The hospital was so busy I had to spend the afternoon in the lab waiting for a hospital room to open. These sweet women went about their duties cheerfully but never missed noticing the slightest need I had and never missed a chance to encourage me in my journey.

They had warned me they would put an "art line" in while I was under anesthesia and when I woke it was throbbing and continued to for the next 24 hours. I had another IV in my foot, leg compression things going off continually, a neck brace and shooting shoulder pain. I seriously thought I would die of claustrophobic pain before dawn. Deep breathing through the night, I wrapped myself in the blanket of love from dear friends and tried to hang on to the moment I could get it out. The next day, they were able to use the IV in my foot instead and thankfully my wrist could begin to recover. A week later it is still sore and bruised.

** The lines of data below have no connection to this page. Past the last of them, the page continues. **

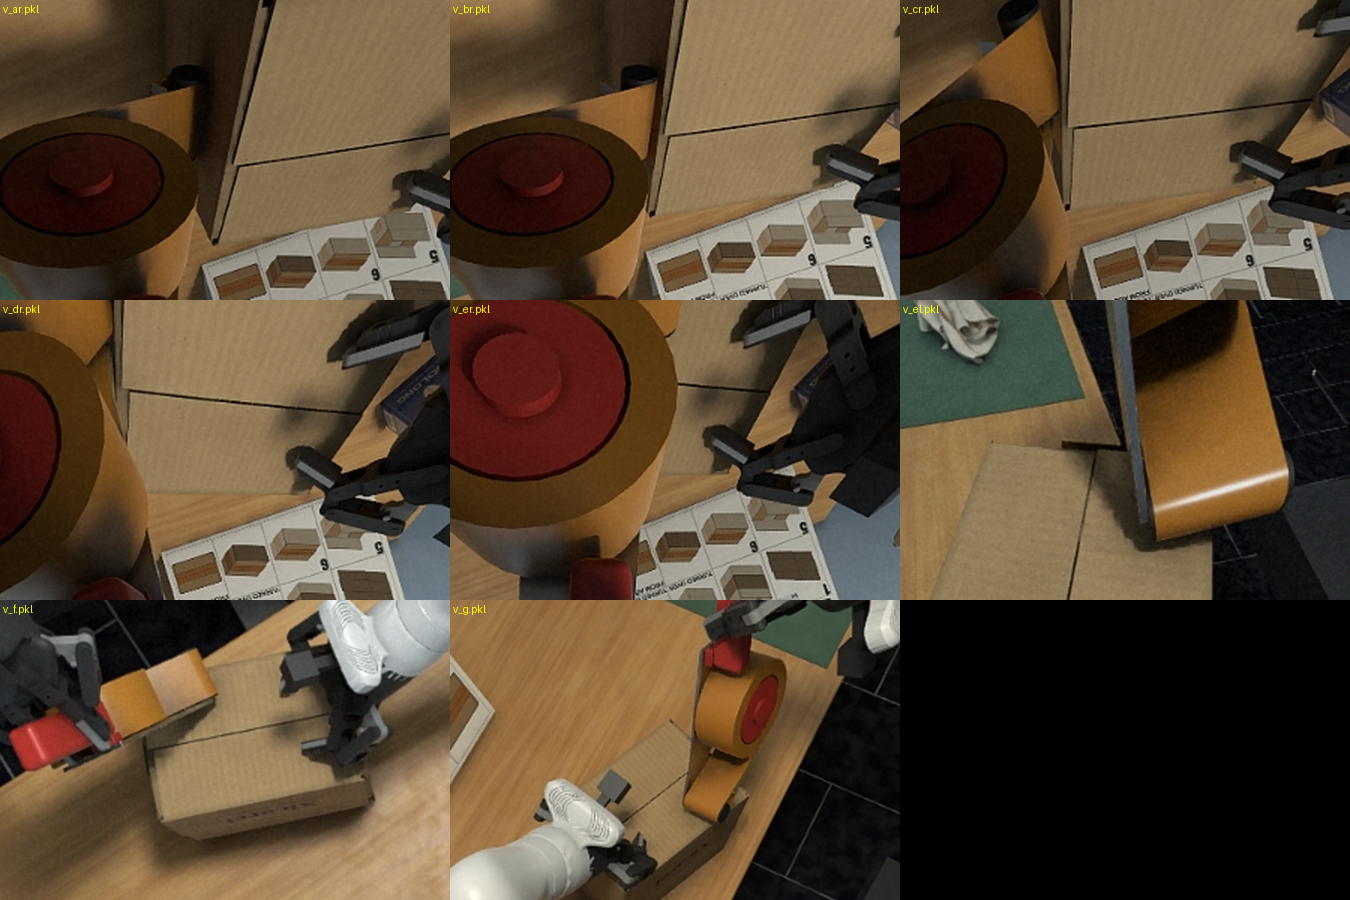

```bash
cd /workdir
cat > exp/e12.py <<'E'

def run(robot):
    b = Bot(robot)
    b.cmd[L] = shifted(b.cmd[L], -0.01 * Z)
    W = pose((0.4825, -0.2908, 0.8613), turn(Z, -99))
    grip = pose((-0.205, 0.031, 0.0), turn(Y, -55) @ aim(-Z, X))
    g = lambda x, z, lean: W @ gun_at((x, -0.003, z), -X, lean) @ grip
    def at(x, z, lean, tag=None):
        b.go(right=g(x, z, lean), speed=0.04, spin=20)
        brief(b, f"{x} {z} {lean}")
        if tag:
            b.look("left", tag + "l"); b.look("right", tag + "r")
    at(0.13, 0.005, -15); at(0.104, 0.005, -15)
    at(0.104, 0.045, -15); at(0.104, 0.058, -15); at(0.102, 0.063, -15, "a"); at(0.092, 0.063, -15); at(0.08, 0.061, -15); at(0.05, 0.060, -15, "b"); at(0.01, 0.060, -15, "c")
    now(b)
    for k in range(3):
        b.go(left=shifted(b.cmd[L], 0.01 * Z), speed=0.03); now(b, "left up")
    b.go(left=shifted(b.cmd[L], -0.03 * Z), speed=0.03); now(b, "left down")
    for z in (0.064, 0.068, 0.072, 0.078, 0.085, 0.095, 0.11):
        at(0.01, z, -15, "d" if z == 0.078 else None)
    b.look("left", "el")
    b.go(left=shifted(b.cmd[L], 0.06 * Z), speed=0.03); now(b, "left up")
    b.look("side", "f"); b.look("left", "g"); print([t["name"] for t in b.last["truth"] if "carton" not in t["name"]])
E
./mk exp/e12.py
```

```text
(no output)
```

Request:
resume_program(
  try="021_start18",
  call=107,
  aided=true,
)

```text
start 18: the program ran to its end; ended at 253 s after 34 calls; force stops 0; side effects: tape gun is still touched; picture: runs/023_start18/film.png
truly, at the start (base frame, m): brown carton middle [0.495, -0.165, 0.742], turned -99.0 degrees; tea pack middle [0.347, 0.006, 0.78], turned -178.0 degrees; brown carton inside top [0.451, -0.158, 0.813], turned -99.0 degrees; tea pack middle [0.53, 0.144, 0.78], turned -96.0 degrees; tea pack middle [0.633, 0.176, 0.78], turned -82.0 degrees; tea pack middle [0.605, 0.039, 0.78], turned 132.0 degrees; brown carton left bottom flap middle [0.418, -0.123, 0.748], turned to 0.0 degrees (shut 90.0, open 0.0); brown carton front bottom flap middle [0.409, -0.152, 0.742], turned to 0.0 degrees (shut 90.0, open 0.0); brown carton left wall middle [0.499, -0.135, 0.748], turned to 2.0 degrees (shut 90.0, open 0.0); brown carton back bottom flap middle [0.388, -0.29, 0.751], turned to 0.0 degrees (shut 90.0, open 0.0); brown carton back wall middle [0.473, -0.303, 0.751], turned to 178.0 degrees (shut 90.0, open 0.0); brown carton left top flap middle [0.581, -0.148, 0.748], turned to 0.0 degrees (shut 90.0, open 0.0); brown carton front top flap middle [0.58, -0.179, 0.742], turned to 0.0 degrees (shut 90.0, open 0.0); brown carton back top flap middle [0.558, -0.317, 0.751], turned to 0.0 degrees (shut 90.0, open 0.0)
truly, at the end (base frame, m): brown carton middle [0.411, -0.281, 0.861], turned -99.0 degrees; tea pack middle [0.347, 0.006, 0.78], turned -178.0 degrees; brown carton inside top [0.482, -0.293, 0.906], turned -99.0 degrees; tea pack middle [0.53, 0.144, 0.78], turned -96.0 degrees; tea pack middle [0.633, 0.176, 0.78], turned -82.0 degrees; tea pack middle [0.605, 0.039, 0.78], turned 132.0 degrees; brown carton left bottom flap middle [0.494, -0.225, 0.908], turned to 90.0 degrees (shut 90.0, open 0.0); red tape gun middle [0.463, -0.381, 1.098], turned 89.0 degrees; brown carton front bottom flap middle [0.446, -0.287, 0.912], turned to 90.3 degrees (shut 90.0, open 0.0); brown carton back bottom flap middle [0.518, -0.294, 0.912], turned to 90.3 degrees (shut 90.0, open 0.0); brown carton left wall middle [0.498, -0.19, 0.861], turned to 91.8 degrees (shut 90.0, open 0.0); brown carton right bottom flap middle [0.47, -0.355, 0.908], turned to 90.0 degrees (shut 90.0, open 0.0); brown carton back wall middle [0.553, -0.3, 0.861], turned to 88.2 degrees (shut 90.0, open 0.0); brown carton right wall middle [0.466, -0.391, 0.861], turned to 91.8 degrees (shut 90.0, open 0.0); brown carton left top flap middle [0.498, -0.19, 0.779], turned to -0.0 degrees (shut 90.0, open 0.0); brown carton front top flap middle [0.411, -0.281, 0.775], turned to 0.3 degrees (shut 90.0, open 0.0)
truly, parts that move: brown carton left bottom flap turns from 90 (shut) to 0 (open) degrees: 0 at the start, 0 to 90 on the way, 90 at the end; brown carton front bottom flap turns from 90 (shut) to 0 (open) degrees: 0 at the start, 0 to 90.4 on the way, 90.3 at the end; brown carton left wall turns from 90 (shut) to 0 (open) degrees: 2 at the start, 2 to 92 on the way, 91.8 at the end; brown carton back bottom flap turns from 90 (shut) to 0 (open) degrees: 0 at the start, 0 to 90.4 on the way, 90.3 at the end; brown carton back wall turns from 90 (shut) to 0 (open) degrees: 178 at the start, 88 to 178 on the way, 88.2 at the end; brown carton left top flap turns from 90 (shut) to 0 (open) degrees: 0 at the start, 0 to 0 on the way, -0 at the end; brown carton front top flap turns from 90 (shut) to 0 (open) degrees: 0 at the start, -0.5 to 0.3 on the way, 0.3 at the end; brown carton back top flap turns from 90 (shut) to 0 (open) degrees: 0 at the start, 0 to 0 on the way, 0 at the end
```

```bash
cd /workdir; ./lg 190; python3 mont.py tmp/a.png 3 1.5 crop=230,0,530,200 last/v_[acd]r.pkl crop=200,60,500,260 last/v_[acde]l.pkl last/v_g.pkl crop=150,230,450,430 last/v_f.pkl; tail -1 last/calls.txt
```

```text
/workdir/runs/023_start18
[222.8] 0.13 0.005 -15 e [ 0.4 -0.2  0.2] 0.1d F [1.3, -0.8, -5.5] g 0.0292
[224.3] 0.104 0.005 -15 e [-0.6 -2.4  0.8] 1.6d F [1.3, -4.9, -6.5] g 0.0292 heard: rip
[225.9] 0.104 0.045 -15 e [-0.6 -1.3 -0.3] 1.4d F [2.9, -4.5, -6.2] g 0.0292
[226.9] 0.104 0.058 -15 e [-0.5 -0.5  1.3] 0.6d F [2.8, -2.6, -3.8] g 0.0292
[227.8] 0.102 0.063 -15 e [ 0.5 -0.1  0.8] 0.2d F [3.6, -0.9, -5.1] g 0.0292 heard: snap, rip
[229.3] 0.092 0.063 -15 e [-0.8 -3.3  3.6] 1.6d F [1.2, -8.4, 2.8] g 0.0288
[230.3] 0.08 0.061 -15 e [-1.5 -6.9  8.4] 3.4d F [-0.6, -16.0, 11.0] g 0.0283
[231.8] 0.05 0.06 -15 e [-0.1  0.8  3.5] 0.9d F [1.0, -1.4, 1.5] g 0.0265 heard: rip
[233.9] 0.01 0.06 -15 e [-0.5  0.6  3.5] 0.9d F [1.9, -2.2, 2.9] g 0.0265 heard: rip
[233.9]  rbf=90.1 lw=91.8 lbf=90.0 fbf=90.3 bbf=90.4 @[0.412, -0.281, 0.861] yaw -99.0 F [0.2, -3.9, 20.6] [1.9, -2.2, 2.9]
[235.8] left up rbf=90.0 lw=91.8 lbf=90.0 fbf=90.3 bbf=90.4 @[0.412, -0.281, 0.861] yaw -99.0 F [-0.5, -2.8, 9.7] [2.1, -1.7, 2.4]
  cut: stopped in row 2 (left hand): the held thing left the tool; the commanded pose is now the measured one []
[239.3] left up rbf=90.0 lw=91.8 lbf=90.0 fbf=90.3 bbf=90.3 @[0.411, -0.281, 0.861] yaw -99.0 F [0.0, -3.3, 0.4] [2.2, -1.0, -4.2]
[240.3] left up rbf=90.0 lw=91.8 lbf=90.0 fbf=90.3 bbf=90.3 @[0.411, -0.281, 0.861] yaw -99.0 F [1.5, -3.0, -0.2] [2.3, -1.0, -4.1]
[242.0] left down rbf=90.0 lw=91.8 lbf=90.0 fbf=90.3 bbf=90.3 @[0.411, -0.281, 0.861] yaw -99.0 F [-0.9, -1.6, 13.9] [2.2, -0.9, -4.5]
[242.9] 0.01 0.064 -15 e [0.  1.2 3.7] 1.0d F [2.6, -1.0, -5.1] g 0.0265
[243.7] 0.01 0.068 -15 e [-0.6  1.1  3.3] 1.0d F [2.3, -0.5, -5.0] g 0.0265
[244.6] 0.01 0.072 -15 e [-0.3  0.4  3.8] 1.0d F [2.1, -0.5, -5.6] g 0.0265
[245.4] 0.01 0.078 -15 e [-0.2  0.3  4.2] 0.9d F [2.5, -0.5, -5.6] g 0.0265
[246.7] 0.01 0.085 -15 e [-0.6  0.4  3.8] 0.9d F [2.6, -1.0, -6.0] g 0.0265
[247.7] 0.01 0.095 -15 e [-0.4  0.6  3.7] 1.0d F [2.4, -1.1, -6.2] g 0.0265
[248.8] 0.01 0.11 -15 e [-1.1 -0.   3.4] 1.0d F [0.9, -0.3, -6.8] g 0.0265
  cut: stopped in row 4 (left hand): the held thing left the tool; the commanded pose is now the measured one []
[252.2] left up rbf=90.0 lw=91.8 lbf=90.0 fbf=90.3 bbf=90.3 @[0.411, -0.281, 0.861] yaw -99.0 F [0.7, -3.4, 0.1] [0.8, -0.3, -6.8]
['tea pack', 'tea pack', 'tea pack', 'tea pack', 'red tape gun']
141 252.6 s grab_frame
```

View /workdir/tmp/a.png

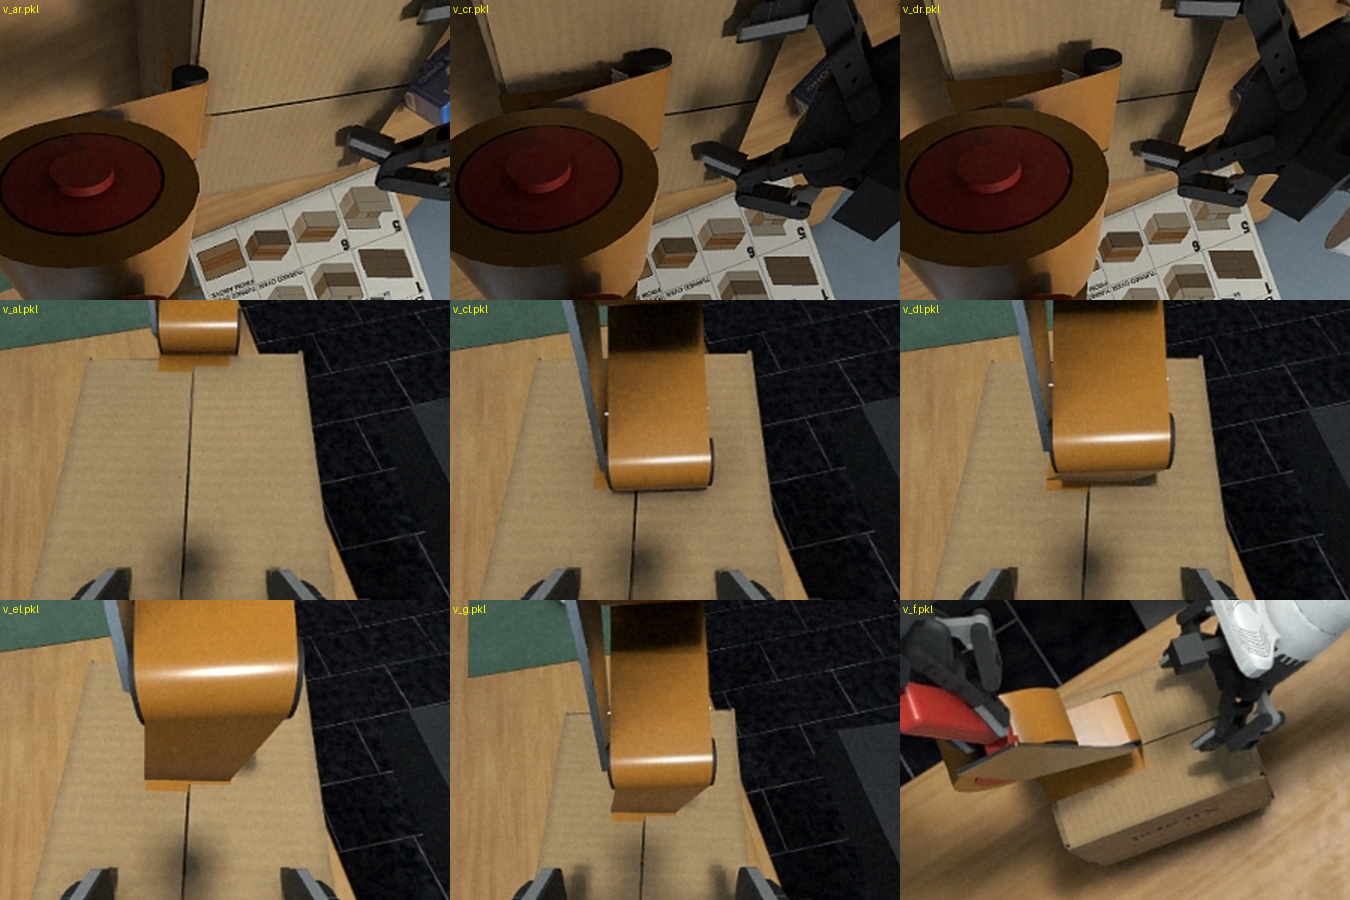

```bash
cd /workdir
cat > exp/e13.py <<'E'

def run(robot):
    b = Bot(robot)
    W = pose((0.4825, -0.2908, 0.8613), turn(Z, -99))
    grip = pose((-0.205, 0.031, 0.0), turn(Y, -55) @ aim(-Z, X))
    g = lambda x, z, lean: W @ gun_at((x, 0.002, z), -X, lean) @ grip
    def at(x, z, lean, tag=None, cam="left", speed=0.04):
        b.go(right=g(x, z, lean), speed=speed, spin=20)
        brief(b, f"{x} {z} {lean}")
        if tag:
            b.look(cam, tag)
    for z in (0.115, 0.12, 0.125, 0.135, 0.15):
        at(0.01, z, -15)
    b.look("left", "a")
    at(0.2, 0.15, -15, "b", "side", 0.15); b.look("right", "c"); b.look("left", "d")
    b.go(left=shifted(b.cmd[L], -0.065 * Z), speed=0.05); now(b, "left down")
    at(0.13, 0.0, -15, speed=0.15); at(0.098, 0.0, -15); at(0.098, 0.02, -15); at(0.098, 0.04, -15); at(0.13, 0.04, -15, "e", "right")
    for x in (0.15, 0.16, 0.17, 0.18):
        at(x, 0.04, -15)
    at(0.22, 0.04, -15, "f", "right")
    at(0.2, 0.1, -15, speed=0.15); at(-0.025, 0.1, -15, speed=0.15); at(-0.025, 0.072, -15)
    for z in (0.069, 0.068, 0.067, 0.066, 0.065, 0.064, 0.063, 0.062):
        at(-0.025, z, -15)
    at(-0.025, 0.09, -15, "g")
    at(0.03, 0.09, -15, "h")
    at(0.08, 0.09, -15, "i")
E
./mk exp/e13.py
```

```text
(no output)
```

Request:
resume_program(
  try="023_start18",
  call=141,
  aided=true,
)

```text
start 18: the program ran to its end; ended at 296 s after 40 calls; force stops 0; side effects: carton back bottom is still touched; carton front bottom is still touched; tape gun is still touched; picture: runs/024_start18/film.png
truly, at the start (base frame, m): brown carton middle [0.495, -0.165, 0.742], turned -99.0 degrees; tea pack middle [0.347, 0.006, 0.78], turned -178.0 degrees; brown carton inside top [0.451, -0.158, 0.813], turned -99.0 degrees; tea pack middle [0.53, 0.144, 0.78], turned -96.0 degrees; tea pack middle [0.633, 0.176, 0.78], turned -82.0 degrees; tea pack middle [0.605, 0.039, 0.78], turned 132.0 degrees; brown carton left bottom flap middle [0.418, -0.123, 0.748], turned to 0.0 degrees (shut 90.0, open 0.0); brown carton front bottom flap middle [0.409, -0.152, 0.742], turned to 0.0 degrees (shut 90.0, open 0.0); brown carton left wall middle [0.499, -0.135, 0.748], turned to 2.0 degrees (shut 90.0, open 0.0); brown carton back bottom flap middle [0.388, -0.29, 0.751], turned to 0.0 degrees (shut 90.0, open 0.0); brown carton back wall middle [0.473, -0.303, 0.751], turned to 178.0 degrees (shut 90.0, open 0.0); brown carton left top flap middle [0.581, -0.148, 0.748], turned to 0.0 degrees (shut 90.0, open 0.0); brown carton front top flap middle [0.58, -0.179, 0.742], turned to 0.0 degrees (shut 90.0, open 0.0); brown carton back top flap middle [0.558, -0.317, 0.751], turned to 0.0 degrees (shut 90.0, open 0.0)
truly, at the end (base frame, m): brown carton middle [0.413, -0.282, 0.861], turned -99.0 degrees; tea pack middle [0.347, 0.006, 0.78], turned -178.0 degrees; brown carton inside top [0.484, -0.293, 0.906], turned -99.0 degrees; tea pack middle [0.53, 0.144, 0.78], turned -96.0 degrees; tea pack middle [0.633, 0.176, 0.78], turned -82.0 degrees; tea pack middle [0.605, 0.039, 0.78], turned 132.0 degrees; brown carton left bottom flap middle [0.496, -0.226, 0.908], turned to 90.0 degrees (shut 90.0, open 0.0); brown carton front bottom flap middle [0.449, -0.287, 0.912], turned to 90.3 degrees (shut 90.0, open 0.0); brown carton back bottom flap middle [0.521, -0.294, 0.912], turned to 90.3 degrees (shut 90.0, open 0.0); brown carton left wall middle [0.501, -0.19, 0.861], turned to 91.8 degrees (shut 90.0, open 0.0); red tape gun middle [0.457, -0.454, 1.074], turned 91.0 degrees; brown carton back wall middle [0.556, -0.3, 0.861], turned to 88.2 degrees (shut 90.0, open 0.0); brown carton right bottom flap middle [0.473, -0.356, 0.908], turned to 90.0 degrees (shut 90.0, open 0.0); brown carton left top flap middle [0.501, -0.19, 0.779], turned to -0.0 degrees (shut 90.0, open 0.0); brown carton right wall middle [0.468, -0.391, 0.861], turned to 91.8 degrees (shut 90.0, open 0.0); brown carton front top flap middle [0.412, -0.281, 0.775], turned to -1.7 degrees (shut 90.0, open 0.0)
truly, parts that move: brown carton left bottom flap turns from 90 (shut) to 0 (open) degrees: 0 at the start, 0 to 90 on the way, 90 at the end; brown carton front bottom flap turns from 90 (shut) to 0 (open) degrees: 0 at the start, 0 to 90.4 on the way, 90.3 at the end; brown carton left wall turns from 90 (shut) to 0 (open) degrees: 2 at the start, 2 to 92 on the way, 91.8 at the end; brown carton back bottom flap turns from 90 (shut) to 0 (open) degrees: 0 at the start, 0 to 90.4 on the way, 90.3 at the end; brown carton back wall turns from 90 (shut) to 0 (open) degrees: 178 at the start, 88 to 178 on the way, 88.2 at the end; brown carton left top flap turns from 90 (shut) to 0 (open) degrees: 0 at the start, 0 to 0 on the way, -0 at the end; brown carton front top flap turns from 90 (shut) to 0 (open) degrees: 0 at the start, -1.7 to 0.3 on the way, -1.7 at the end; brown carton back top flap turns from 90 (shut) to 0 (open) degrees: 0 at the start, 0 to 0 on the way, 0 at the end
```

     Many tender mercies and small miracles happened. We were supposed to be out of town with our grandkids that week but my husband didn't feel like we should go and moved the trip to another week (the exact week my neck brace comes off!!! NOT a coincidence!) His work load was lighter that week because of the President's Day holiday coming up. Dr. Lawrence, the surgeon on call, had trained to perform these exact surgeries and our confidence in him was so high. All members of the teams that would decide my treatment converged on my room at the exact time and everyone who would make a decision was there to discuss my case. Dr. Lawrence could make time the next day to perform the surgery. They were able to find a surgery room open at Hunstman so I didn't have to transfer to the U of U. They were able to get the tumor out successfully. The resident said it was one of the most perfect surgeries she could have imagined. I KNEW that the prayers of our family and friends had made that possible! My sweet friend, Becky Nelson, said that the circuit board in heaven must have been lit up from all the prayers. I love that visual. She said, "There is no way heaven could have not noticed the "glow" coming from Farmington." What a blessed and lucky girl I am!



On Sunday we attended a small Sacrament Meeting held in the hospital for patients and I was able to renew my faith in Christ's Atonement for us all. The speaker talked about the hymn, "How Gentle God's Commands" and I thought of the phrase, "That hand which bears all Nature up shall guard His children well." I have always felt that I am in God's gentle hands.

I completely trust the Lord in this trial. I know that it will help me become the person I am meant to be and hopefully inspire others to press forward on their individual journeys as well. I am so grateful for family and friends who have given me unfailing support. I can never repay them for the love and prayers they have extended on my behalf. I hope blessings will return to them many times over in whatever extremity they find themselves.






As we were waiting to be called for labs, I looked at my phone. It was 11:11. My daughter always makes a wish at 11:11 and I asked my husband what he would wish? We both agreed that more quality time would be every wish. We are very hopeful I will make it to the upcoming bucket list trips we have planned. The other morning as my sweetheart was leaving for work, he looked at me with my neck brace and mirroring my brave smile said,


 "We might not win this battle, 
but we will win the war. 
We will be together eternally and 
there is no way we will lose each other."


     I'm home now recovering slowly, faithfully wearing my brace to help stabilize my neck. 
I still have shooting pain across my back and down my arm from nerve damage. I just have to wait for it to heal and pray that it does quickly. Pain meds will relieve it for an hour or so but the side effects are not worth it at this point. I'm very grateful to have had so little pain until now though. 
     I have to look back to see progress, comparing myself to where I was a week ago, instead of looking forward because I have no idea when I won't be in pain all the time. Time heals all wounds, true. And I've got nothing but time.... sort of.